Along with Stacy Peltier, a former research technician at BIOS, and Ste'phaneMaritorena, a researcher at the Earth Research Institute at the University of California at Santa Barbara, Hochberg collected and analyzed 199 water column profiles across the reefs and deep waters of Hawaii and Bermuda using an instrument called a profiling reflectance radiometer (PRR), or "water rocket."

A 2.5 foot-long (0.76 meter) metal tube with fins, the PRR simultaneously measures the spectrum (intensity for each color of the rainbow) of light in the water column coming down from the surface, as well as the spectrum of light reflected up from the bottom. The instrument is tethered to a laptop by a data cable and deployed over the side of a boat, allowing scientists to monitor it in real-time as it drifts to the bottom, collecting data profiles along the way at a rate of 15 measurements per second.

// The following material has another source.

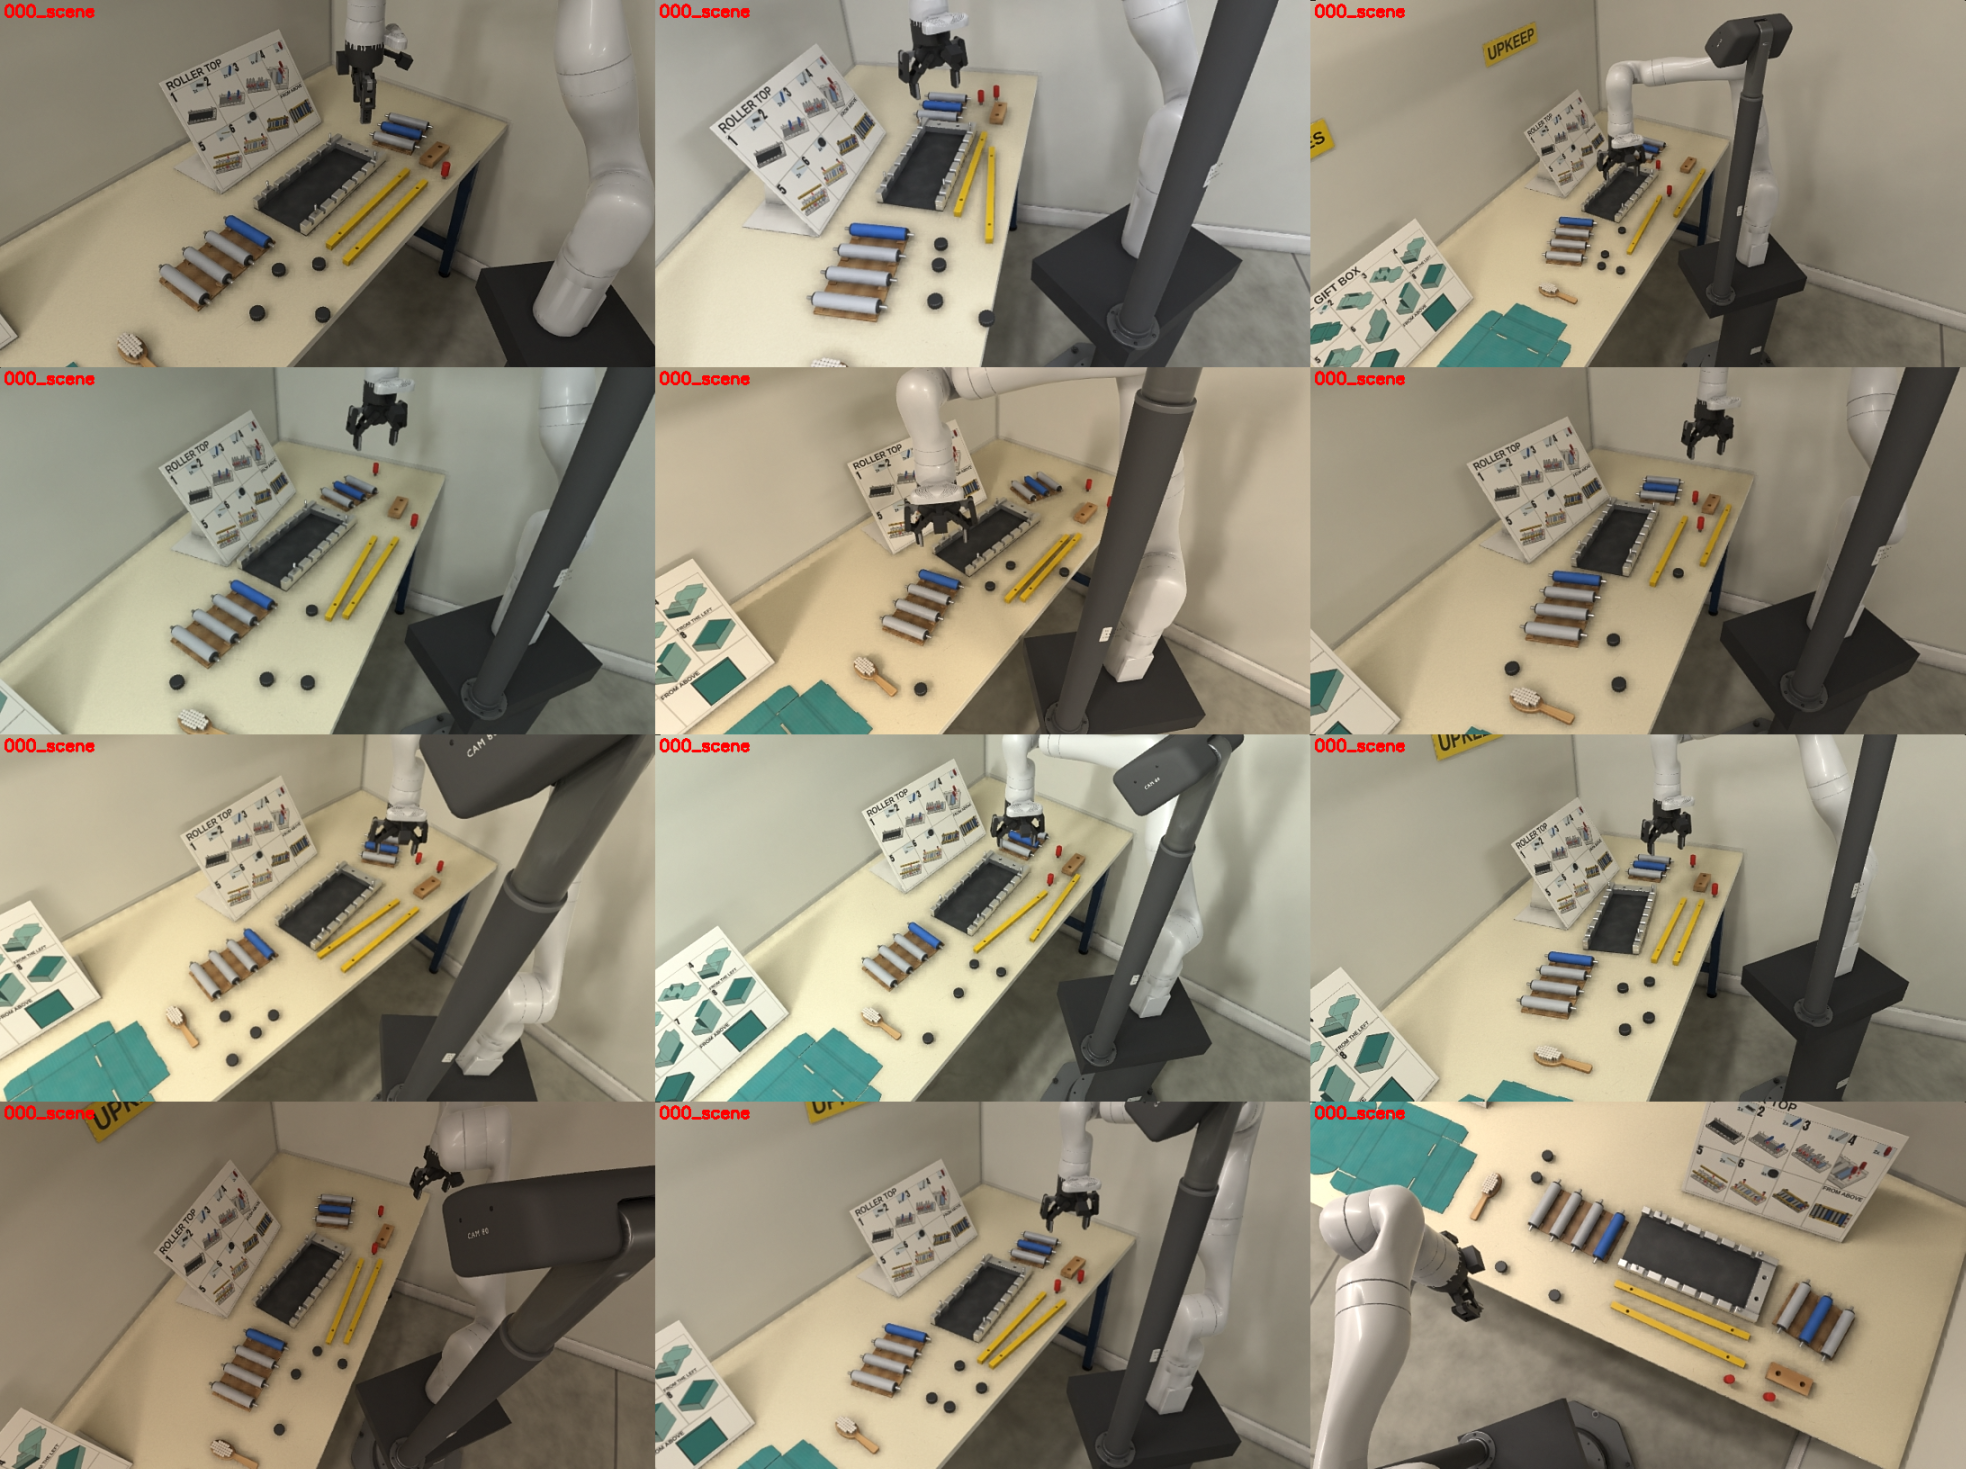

With these numbers, Hochberg and other coral reef scientists can begin to conduct models to address fundamental ecological questions, such as how much light reaches the various reef zones (fore-reef, reef flat, and lagoon) or how ecological zonation on reefs might be driven by light absorption.

For example, while the outer reef area is generally more clear and allows more blue light to penetrate to deeper depths, lagoon areas are more turbid (cloudy) and allow more green light to penetrate to deeper depths. "Different colors of water reach different depths in different zones, which matters for the communities that live on the bottom," Hochberg said. "The pigments that organisms have might change depending on light availability -- not just how much light is available, but what color of light is available."